Monday, April 6, 2015

Meet your 2015 Atlanta Braves......50th season in Atlanta!

The Atlanta Braves are opening the 2015 season in Miami against the Marlins.  Our family watched Georgia Tech in the Orange Bowl on New Years Eve and we drove by Marlins stadium while we were down there.

However, that's not the big story.  The big story is that the Braves have REVAMPED their team for the 2015 season.  Only 6 of the 25 opening day roster spots are the same from 2014 to 2015.  The Braves traded away Jason Heyward, Evan Gattis, Craig Kimbrel and both of the Upton boys.  I have been listening to many offseason sports talk radio calls and facebook posts where people have been complaining about these moves.  "Why?"  "Why trade your best players?"  "Are they just giving up?"

Baseball is a game that is run as a professional BUSINESS.  Watching the Godfather movies taught me one thing that pertains to the professional game of baseball.......it's not personal, it's business.

The Braves traded away the best players of their team.....but it was a team who underperformed in 2014 to a losing record.  They also have not won a playoff series in over a decade.  In the span of a few weeks they changed the dynamic of their team to a group of marginal, hard working, smart, contact hitting team with some speed.  These guys could either be a big waste of my time or they could be a fun story of hard working players who play the game right and play the underdog all year.

The Braves got a LOT better for the future......and they might be fun to watch while we wait.  Good pitching should keep us in most games.....good defense will help keep us in some games.....putting the ball in play ALWAYS leads to better things than swinging and missing.

OK....enough sports section stuff.....my goal for the 2015 season and in honor of the Braves 50th season in Atlanta I'm hoping to blog about my favorite sport and my two favorite teams.  When Ray Kinsella turned 43 years old he plowed under his corn and built baseball field because a voice told him to.  As I turn 43 years old today I want to spend this baseball season writing about what I love.....the Braves, the Red Sox and this game that is a big part of my life.

My birthday fell on opening day this year.  When Stacey asked me what I wanted for my birthday I said I would love to sit on the couch and watch some baseball all day.  So that's what I'm doing.  The Braves are opening against the Marlins.  I watched most of the Yankees opener against the Blue Jays (which the Blue Jays won by the way.....love seeing the Yankees lose).

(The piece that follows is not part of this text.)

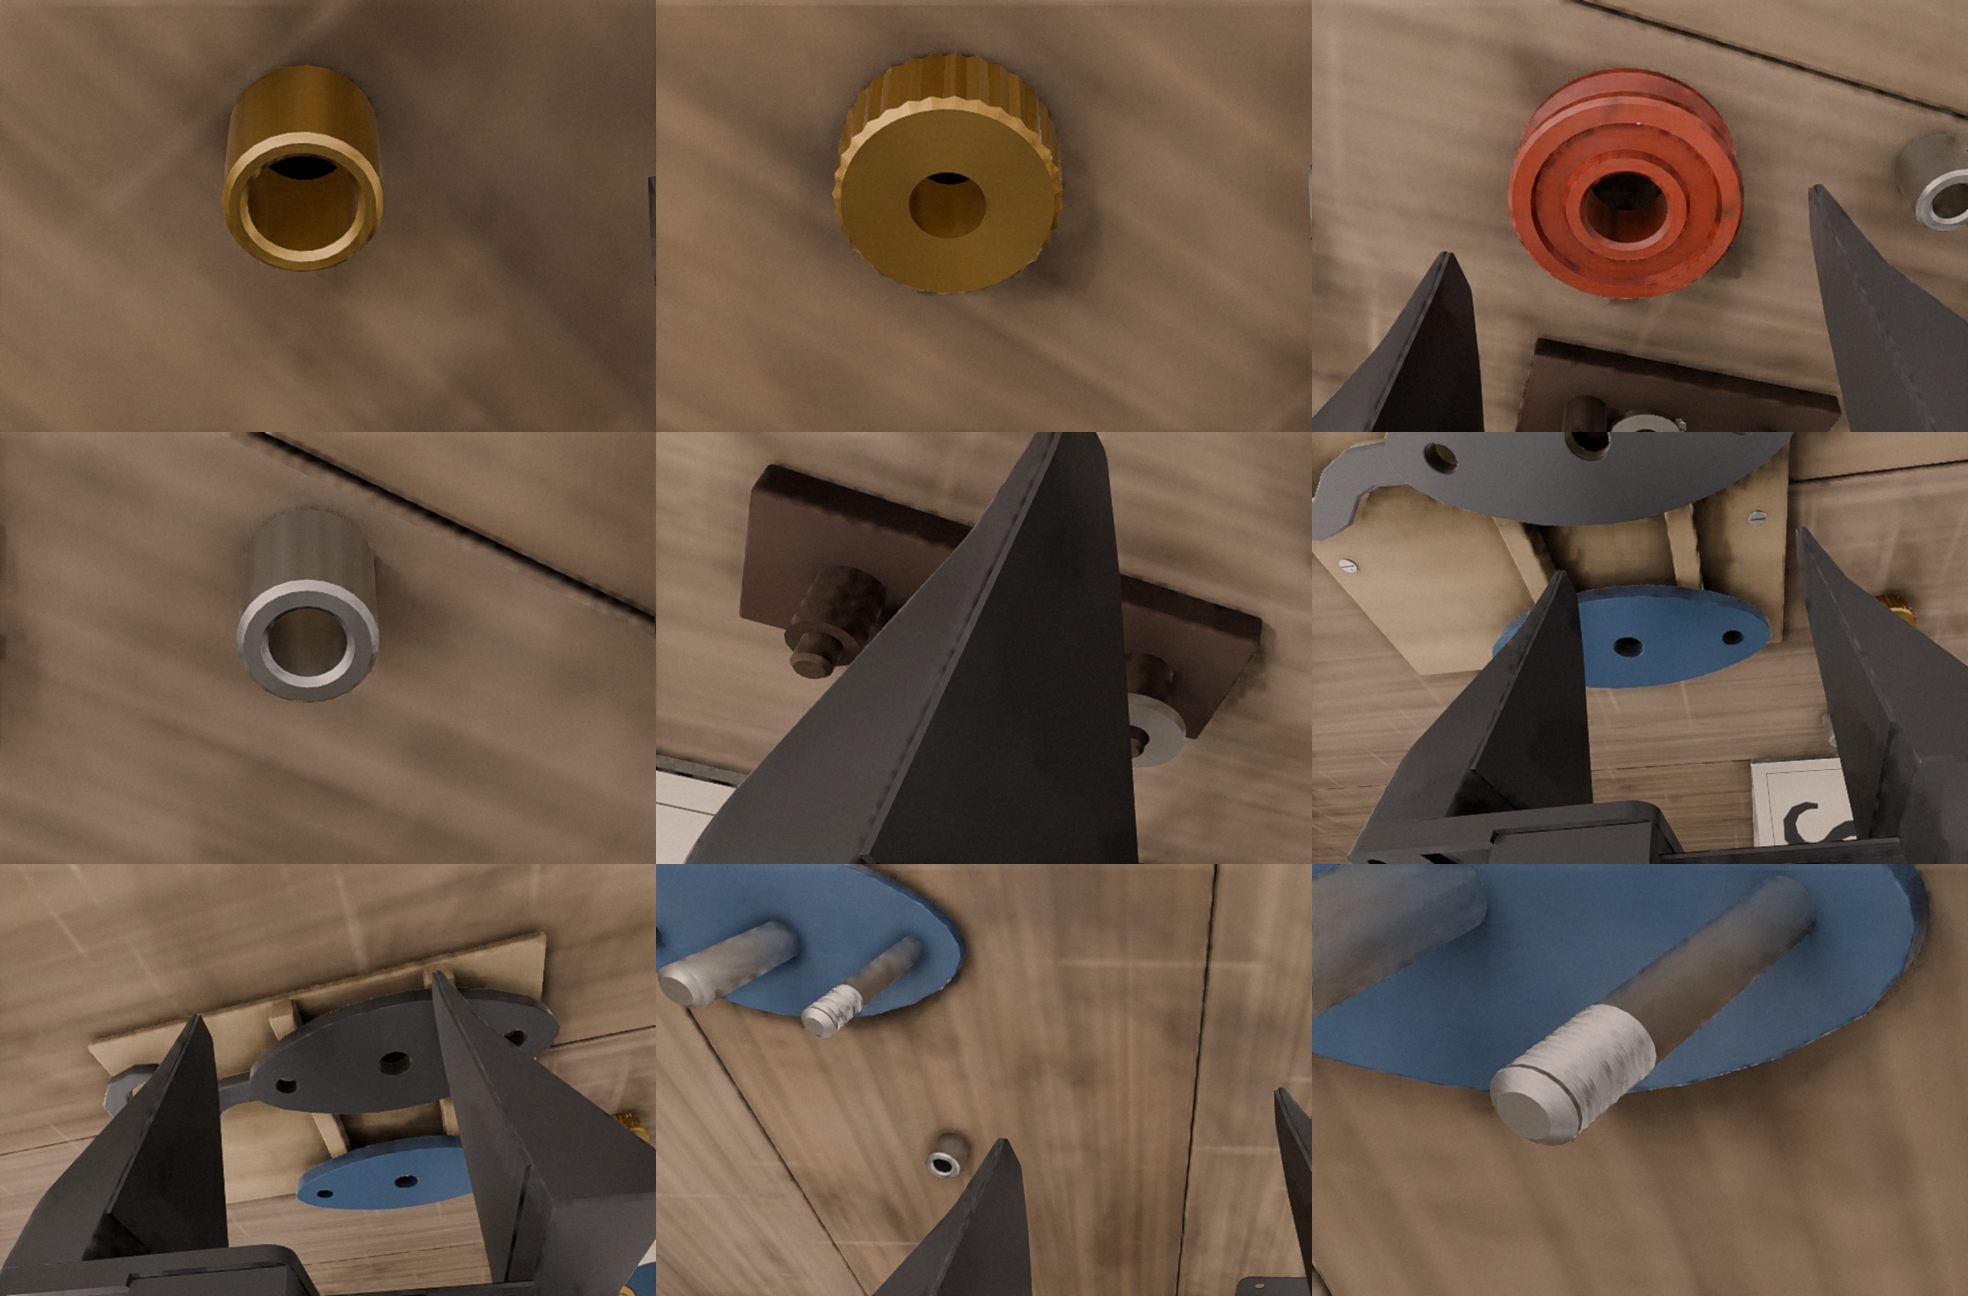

Baseball is a game of imperfection.  Baseball is a game where you will never see everything and as soon as you've seen everything then you see something weird, wild, crazy and makes you go "wow...that's weird.  Let me demonstrate.....the Braves are opening against the Marlins and I want to see the new Braves play well.  I want to see Julio Teheran dominate.  I want to see us start off with a win.  Instead, what I'm seeing is that a very quick and INTENSE thunderstorm popped up in Miami in the third inning.  They started to close the retractable roof (which takes 15 minutes) and they had to DELAY the game in a domed stadium because of rain.  There is no tarp for the infield and watching their crew try to spread quik-dry is almost comical.

God I love this game......it always finds ways to show God's sense of humor and that life is about living for the moments you don't expect coming around the corner.  Go Braves and thank God for quik-dry.

Sunday, April 5, 2015

Opening Night of 2015 baseball season

So today is Easter Sunday.  Today is also the opening of the 2015 MLB baseball season.  As I write this the Cardinals are playing the Cubs on ESPN.

It's fitting that God's game begins on the highest of holy days in my faith.  Jesus rose from the dead so that I could have new life in Him.  Baseball begins every spring so that I can have new life rooting for my teams and my year of watching the game that I love.  Life begins anew and brings hope of playing THE WHOLE YEAR into October.

The interesting thing about this year is that this really is a new life for my baseball teams.  As I watch the Cubs play the Cardinals I'm watching Jason Heyward is playing right field for the Cardinals (he is currently 3-3 hitting out of the two hole).  Tommy LaStella is playing second base for the Cubs (he just made a gritty play going back on a pop fly to save a run....an all out hustle play).  David Ross, a former Brave and Red Sox player is catching for the Cubs and is catching John Lester....former Red Sox ace.

So as I begin watching the game that I love I will be watching a couple of teams that I hardly know.  I have a new family that I need to get to know and a family that I hope will be fun to hang around this year.  This is one of the first reasons of why I love this game.  Baseball has the longest season with the most games of any of the major sports.  The reason I love the length of the baseball season is because these guys become like family....you live with them day in and day out.  When I grew up it was by checking the box scores.  As ESPN became a major part of my life it allowed me to visually keep up with daily highlights.  Now I can choose from dozens of websites, multiple games a week on various sports channels and any other countless ways to check on my teams.  You get close to your family and you hope each year for the family to keep things interesting for a whole year.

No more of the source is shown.